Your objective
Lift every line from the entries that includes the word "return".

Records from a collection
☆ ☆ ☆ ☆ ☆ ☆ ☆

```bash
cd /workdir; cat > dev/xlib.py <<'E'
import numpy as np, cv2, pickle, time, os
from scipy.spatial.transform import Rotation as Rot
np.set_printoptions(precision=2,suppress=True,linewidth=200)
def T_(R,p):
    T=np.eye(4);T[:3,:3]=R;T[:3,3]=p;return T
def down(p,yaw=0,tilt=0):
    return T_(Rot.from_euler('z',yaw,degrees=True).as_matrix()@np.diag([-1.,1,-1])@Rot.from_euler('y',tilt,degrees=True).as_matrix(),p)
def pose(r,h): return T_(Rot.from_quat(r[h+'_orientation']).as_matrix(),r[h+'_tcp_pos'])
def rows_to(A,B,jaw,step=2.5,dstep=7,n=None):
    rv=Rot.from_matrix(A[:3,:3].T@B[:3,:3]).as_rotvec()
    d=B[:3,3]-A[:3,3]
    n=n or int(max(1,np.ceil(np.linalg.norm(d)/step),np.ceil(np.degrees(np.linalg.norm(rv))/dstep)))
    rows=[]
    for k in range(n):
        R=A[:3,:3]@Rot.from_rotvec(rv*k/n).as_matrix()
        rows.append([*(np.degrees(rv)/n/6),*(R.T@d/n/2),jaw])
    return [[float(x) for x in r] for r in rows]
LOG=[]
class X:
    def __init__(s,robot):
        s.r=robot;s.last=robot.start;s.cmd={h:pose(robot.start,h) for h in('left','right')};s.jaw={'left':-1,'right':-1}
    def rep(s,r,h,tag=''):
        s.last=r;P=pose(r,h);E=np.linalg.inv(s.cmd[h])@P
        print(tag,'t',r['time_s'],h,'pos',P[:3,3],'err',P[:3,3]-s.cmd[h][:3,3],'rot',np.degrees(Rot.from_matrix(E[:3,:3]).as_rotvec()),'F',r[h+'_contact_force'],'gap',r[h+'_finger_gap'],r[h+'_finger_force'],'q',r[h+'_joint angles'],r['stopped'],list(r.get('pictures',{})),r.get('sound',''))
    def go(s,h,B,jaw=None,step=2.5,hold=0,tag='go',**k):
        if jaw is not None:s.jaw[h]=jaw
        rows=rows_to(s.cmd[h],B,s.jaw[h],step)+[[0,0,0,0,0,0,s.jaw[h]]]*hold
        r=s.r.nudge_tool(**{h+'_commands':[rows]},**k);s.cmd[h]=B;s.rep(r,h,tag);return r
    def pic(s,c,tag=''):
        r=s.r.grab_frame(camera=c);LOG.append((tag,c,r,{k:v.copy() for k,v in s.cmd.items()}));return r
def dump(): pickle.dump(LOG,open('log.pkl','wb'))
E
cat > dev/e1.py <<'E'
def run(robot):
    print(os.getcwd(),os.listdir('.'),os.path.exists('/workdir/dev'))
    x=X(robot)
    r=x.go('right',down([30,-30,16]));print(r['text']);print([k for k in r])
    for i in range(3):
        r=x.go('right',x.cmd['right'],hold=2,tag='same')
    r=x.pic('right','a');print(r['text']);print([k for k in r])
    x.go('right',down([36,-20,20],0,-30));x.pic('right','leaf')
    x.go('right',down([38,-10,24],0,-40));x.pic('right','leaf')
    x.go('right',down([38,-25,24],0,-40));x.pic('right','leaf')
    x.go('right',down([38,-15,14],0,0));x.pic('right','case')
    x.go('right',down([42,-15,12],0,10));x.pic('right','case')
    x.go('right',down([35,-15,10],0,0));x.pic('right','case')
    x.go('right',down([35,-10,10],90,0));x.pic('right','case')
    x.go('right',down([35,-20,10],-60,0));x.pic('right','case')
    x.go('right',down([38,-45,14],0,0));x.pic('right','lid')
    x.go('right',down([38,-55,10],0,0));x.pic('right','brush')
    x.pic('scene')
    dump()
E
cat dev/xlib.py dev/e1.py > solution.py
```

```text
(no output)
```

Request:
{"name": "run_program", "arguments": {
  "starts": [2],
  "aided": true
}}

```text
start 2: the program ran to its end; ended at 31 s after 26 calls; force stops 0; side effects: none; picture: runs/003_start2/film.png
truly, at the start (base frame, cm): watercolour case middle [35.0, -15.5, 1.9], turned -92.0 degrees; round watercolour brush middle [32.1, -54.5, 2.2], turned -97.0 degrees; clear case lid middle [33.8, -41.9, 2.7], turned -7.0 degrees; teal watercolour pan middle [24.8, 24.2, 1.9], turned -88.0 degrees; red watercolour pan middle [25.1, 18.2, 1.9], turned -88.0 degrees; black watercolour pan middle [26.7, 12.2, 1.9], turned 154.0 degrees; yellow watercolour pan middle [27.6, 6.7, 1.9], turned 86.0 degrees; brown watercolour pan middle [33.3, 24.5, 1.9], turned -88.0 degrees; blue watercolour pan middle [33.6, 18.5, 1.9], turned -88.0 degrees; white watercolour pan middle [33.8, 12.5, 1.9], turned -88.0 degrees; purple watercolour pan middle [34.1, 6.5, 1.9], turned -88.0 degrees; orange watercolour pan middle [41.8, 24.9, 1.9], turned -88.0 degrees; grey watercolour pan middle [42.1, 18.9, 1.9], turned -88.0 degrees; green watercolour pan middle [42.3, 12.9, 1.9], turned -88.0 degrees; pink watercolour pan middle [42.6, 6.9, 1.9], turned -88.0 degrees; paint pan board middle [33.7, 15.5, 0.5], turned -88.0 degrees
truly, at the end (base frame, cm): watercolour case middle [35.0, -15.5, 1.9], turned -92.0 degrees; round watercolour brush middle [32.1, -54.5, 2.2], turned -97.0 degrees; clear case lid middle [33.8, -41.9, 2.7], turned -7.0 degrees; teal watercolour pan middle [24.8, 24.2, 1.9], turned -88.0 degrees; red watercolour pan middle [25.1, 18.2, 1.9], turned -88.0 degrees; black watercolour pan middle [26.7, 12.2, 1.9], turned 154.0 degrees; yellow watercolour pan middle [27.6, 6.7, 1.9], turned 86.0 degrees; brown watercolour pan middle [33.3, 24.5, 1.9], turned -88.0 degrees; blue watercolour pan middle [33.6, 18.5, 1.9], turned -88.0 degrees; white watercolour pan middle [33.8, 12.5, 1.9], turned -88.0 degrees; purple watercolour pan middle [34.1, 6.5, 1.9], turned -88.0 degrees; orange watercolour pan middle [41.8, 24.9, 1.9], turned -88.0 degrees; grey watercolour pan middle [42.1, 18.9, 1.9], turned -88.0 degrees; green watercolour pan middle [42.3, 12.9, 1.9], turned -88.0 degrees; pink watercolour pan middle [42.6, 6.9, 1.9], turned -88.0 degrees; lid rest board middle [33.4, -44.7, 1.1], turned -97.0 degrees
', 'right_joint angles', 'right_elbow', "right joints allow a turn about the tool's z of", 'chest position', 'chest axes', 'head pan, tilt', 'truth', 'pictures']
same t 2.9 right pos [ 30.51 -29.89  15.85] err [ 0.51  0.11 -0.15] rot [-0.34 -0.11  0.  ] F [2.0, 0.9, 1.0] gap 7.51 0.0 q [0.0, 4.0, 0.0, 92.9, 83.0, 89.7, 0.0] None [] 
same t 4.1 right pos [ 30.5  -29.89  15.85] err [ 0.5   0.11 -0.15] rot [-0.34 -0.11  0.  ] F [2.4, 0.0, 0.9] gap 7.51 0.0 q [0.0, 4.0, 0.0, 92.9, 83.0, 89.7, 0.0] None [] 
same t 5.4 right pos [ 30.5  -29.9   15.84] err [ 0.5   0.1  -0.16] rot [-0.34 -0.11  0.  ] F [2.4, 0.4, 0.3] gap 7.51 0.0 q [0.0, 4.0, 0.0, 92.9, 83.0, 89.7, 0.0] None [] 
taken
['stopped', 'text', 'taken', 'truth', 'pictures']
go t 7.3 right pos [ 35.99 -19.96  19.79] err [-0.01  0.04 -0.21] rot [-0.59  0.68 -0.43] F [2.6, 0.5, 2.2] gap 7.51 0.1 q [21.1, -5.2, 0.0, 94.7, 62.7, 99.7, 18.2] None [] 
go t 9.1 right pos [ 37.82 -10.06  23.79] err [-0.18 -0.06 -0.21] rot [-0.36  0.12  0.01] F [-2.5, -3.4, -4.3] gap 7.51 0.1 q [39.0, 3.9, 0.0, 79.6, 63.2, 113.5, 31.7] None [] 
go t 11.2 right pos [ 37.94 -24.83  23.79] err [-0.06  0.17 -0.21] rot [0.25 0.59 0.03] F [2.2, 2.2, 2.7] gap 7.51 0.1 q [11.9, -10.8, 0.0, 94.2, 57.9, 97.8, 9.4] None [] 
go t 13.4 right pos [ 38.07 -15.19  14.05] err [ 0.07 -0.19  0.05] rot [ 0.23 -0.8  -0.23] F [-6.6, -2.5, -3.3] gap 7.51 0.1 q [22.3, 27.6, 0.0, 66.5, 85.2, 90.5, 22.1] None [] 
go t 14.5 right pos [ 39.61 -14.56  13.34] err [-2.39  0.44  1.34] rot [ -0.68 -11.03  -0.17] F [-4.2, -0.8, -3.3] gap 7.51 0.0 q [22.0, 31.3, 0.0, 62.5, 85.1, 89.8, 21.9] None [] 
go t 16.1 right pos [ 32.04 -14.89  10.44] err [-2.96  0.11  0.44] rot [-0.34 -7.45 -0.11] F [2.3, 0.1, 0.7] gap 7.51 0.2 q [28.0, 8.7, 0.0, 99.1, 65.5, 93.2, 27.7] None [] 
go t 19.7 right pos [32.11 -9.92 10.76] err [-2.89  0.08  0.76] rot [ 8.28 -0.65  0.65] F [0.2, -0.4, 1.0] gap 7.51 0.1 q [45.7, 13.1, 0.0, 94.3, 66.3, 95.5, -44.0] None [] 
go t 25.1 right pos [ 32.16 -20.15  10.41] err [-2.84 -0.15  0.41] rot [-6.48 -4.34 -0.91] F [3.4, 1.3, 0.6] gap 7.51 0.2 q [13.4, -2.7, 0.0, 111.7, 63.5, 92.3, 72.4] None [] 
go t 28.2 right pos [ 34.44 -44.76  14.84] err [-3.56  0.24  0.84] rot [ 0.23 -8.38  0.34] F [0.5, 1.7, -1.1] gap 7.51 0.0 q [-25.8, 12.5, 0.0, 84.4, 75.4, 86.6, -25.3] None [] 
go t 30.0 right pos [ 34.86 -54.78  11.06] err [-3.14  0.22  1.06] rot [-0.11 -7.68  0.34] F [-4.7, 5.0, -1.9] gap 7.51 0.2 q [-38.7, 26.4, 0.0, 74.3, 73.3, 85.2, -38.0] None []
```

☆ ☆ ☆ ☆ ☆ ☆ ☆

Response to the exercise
    T=np.eye(4);T[:3,:3]=R;T[:3,3]=p;return T
    return T_(Rot.from_euler('z',yaw,degrees=True).as_matrix()@np.diag([-1.,1,-1])@Rot.from_euler('y',tilt,degrees=True).as_matrix(),p)
def pose(r,h): return T_(Rot.from_quat(r[h+'_orientation']).as_matrix(),r[h+'_tcp_pos'])
    return [[float(x) for x in r] for r in rows]
        r=s.r.nudge_tool(**{h+'_commands':[rows]},**k);s.cmd[h]=B;s.rep(r,h,tag);return r
        r=s.r.grab_frame(camera=c);LOG.append((tag,c,r,{k:v.copy() for k,v in s.cmd.items()}));return r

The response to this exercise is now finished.